Muito menos se essa corrida parte do castelo, na cidade que fundou Portugal.

É responsabilidade, gente.

Muito menos se essa corrida é feita, em grande parte, nas ruas, ruelas e passeios carregados de história, do centro de Guimarães, Património Cultural da Humanidade.

Agora percebo porquê!

Fantástica viagem no tempo, na história.

Esta, era uma das meias maratonas que faltava no meu curriculum de pré-maratonista amador.

Dizia-me alguém que eu escrevo melhor que corro.

É isso que quero inverter.

Certo é que a corri a meia maratona, dura, para duros, e cheguei ao fim.

A humidade, em Guimarães, no grande terreiro, junto ao castelo, era de 80%.

Às nove e meia da manhã já estavam trinta graus.

“ Amigo, ainda não começou a correr e já está a transpirar assim?”, lançou-me um daqueles tipos, com mais de cinquenta anos, bigode negro, sorriso malandro, daqueles que fazem a meia em pouco mais de hora e meia.

Era tudo junto, a humidade relativa do ar, a temperatura, as emoções, a noite anterior, e eu, ali mesmo, onde nunca tinha partido, no meio do pelotão, no meio dos duros.

Esta, era uma corrida que, por motivos pessoais, não estava para fazer mas, porque estou a levar à risca o plano de preparação tive que me fazer homem e fiz-me à estrada.

Valeu a pena, desde que cheguei até que vim embora. Há coisas que valem a pena.
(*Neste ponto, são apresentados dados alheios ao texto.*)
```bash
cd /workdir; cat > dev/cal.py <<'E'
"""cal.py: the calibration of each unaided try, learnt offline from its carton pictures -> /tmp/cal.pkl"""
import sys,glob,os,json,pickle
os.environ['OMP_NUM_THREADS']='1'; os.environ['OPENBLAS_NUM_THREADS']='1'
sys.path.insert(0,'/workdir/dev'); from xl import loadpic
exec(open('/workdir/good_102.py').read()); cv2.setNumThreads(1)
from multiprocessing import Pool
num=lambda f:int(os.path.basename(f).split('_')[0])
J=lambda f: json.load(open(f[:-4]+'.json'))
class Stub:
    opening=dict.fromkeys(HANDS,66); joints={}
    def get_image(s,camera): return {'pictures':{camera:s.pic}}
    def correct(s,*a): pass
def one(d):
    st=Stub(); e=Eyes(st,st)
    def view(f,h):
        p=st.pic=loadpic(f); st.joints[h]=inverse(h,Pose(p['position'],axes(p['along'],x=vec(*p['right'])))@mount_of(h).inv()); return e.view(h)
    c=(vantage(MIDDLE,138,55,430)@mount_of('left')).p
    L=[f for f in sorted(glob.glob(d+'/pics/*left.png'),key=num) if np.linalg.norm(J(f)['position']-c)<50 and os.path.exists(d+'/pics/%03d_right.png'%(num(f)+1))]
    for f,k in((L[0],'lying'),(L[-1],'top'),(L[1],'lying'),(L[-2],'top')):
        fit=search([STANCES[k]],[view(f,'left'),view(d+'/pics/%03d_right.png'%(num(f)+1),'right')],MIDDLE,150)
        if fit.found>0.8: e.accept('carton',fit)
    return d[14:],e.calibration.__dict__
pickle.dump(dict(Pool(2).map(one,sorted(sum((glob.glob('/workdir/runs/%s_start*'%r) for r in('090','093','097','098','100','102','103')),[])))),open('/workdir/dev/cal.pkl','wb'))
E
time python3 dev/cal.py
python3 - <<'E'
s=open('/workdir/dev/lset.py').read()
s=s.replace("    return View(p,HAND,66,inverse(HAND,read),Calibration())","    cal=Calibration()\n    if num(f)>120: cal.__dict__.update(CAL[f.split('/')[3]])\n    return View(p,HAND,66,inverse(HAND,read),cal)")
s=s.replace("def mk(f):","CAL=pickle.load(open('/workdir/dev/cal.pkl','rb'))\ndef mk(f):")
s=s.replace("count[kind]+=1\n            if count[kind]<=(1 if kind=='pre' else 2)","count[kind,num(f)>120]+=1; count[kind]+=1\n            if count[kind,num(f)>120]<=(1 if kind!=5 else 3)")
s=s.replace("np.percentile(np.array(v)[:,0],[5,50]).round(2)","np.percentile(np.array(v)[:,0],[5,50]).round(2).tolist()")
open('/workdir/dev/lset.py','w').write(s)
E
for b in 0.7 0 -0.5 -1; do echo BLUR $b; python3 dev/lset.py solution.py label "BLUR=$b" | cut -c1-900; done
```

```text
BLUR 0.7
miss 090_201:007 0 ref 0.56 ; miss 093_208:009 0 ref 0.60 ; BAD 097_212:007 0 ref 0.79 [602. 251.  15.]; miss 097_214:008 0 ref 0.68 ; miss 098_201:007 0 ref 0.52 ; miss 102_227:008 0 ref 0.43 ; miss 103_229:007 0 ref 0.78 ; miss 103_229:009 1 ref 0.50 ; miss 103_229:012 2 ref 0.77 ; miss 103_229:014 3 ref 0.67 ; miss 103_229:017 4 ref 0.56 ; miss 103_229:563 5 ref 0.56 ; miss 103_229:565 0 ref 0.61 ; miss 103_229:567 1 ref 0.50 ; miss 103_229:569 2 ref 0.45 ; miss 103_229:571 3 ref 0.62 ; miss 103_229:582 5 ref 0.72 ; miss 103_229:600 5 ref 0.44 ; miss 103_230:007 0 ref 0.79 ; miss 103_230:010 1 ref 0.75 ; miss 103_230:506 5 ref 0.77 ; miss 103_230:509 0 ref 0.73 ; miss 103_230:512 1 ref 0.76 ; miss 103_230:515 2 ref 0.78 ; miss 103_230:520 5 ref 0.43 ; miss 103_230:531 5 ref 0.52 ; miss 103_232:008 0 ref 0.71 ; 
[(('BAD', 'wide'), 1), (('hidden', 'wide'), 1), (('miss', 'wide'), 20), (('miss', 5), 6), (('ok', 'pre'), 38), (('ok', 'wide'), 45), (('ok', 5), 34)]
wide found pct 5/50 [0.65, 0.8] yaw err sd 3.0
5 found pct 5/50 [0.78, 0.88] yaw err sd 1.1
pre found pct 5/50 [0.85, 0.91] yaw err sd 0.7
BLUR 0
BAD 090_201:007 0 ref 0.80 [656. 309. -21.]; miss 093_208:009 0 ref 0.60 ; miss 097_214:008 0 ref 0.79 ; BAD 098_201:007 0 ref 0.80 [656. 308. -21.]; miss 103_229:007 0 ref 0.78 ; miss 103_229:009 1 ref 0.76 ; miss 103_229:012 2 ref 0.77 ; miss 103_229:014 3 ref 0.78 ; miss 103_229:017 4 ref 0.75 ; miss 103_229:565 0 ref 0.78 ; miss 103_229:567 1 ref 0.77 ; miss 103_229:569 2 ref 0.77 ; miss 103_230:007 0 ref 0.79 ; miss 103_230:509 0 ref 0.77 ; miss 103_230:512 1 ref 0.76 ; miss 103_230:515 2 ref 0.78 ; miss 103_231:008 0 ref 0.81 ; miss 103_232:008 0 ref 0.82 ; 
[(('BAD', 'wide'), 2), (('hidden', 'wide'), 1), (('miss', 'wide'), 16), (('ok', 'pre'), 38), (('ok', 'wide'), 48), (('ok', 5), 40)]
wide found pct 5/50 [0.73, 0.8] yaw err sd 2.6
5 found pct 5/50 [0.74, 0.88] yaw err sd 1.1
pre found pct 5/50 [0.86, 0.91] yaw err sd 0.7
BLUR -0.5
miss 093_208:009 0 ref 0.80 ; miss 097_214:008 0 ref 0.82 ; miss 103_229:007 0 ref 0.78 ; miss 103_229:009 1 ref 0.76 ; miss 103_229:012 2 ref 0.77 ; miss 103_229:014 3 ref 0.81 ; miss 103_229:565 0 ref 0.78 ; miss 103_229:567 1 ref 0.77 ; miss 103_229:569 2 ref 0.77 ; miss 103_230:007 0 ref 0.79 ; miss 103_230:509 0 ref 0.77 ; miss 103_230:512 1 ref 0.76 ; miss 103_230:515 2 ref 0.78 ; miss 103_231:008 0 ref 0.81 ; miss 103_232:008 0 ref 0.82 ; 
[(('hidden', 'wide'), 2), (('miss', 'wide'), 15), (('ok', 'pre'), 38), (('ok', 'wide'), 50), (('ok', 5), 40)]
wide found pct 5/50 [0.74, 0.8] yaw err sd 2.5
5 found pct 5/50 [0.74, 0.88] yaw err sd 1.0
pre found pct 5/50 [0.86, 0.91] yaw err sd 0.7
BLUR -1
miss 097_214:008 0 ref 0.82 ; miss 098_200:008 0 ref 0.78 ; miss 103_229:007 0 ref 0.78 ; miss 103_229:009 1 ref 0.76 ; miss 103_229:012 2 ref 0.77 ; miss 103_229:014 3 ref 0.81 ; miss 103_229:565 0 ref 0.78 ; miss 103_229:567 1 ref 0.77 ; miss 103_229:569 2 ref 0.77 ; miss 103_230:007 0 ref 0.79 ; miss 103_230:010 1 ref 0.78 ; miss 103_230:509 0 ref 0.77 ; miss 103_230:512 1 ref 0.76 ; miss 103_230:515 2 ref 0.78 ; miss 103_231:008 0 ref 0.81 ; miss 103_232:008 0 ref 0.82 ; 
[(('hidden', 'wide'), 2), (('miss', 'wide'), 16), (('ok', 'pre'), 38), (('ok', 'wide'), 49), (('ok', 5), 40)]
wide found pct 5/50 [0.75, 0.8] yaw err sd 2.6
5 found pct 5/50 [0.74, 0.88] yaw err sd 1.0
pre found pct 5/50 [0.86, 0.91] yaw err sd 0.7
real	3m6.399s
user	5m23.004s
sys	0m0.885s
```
Ali estiva eu, no meio dos corredores.

Ali ia eu, a abrir pelas ruelas fora, para não ser atropelado.

Fiz os três primeiros quilómetros abaixo dos cinco minutos cada.

Já sabia o que estava para vir, quebra.

Nunca eu imaginara o que aí estava para vir.

O pequeno almoço…

A parir do quarto quilómetro comecei a sentir tudo às voltas no estômago.

Alimentei-me correctamente, mas cometi o mesmo erro - pela terceira vez - que foi comer apenas uma hora antes da corrida.

Andei ali uns quilómetros aflito, a controlar a respiração ao limite, para que o oxigénio me ajudasse a passar aquele indisposição.

Foi assim até aos dez quilómetros. Já tinha o tempo todo lixado.

O meu treinador definiu uma corrida calma, em patamares baixos, apenas para ver as reacções.

Eu, não lhe o disse, mas quis ir mais além. Lixei-me, no entanto, ainda assim, cumpri com o que ele me disse, pelo que me deu os parabéns, ao fim do dia.

Começo a sentir o efeito dos treinos duros.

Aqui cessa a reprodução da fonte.